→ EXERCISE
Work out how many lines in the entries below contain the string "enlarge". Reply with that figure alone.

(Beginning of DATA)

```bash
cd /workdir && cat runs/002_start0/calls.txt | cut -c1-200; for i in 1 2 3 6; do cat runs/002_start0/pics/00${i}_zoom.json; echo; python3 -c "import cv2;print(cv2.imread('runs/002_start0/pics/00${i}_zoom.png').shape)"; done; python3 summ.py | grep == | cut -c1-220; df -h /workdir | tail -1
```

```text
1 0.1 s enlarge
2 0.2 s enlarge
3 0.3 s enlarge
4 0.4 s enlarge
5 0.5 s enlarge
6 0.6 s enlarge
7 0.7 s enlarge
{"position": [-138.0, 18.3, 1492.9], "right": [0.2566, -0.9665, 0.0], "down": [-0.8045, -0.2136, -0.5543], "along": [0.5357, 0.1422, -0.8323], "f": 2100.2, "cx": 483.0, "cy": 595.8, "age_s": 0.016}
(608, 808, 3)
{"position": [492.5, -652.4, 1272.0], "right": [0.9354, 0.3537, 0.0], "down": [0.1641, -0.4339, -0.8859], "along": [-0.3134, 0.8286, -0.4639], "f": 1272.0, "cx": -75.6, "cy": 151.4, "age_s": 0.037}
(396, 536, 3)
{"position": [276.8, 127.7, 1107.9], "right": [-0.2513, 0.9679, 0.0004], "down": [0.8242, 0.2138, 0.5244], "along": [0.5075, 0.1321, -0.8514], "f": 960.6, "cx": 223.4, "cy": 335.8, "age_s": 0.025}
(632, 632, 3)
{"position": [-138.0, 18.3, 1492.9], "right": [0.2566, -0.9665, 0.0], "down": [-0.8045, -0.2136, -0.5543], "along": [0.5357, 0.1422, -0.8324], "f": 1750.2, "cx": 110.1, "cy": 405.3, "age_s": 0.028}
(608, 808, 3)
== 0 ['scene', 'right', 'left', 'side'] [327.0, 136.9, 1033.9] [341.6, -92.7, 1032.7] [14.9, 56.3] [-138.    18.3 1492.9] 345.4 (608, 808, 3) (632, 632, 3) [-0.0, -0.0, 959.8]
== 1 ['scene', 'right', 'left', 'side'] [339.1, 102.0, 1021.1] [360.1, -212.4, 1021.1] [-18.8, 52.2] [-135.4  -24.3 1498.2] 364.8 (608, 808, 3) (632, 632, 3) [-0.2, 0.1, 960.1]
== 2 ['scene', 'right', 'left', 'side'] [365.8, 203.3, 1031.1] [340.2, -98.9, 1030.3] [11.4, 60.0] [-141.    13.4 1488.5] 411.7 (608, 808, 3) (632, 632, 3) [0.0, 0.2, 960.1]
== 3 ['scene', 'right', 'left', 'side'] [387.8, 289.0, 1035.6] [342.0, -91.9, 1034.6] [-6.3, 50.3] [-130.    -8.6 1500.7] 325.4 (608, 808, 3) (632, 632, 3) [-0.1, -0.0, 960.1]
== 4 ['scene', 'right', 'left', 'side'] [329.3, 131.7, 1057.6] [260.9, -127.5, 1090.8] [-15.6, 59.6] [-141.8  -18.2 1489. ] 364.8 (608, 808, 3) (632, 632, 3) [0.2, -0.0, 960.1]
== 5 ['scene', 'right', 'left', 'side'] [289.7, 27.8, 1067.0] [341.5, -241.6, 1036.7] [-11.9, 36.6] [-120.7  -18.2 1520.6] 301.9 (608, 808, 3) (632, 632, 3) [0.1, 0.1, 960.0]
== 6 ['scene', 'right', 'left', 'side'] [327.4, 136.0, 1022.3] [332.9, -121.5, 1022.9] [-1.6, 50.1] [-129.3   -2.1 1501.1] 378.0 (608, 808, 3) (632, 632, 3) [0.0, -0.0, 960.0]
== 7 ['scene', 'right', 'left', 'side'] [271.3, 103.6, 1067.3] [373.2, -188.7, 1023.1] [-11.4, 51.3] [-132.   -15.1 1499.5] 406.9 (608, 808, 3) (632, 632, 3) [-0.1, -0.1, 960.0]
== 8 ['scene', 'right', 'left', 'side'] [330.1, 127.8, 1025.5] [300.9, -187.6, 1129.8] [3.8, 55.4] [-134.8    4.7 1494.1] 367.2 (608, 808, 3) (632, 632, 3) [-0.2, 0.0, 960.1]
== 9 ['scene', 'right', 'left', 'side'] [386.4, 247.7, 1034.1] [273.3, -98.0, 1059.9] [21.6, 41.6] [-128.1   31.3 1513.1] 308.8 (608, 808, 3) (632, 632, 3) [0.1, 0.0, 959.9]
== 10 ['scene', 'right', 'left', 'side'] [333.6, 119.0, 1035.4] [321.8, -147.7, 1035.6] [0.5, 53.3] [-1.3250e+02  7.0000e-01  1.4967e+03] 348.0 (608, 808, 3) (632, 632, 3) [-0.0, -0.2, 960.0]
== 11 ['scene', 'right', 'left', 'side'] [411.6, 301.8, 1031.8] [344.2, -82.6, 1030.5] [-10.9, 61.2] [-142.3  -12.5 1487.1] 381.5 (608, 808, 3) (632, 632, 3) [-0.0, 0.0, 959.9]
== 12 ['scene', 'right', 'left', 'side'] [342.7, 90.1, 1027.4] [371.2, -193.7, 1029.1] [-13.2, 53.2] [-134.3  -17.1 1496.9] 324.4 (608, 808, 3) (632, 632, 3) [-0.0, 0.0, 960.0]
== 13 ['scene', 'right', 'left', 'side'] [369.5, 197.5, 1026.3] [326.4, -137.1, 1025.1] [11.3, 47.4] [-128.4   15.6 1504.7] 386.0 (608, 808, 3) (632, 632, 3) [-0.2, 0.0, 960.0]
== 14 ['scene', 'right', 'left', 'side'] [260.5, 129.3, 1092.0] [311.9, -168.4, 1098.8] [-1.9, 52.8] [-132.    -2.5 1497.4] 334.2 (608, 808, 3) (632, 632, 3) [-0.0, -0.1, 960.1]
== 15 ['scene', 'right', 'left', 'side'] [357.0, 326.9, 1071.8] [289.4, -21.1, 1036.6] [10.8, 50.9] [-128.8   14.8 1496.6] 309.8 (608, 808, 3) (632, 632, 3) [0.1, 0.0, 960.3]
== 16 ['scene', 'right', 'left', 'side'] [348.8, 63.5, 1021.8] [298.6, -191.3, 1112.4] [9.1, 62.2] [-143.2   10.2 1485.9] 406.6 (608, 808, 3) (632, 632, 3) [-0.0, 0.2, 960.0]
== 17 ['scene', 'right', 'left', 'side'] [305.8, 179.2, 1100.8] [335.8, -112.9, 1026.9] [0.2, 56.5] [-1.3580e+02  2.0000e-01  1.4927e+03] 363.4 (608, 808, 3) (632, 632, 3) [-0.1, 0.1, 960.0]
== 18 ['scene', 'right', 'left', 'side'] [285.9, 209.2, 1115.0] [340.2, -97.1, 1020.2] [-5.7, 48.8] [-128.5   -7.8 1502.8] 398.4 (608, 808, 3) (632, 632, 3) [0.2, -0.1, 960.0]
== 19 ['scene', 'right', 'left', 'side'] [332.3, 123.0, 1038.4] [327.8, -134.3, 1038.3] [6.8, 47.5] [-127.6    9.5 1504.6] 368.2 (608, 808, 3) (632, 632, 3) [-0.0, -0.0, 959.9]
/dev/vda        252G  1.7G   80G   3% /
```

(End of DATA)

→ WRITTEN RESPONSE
7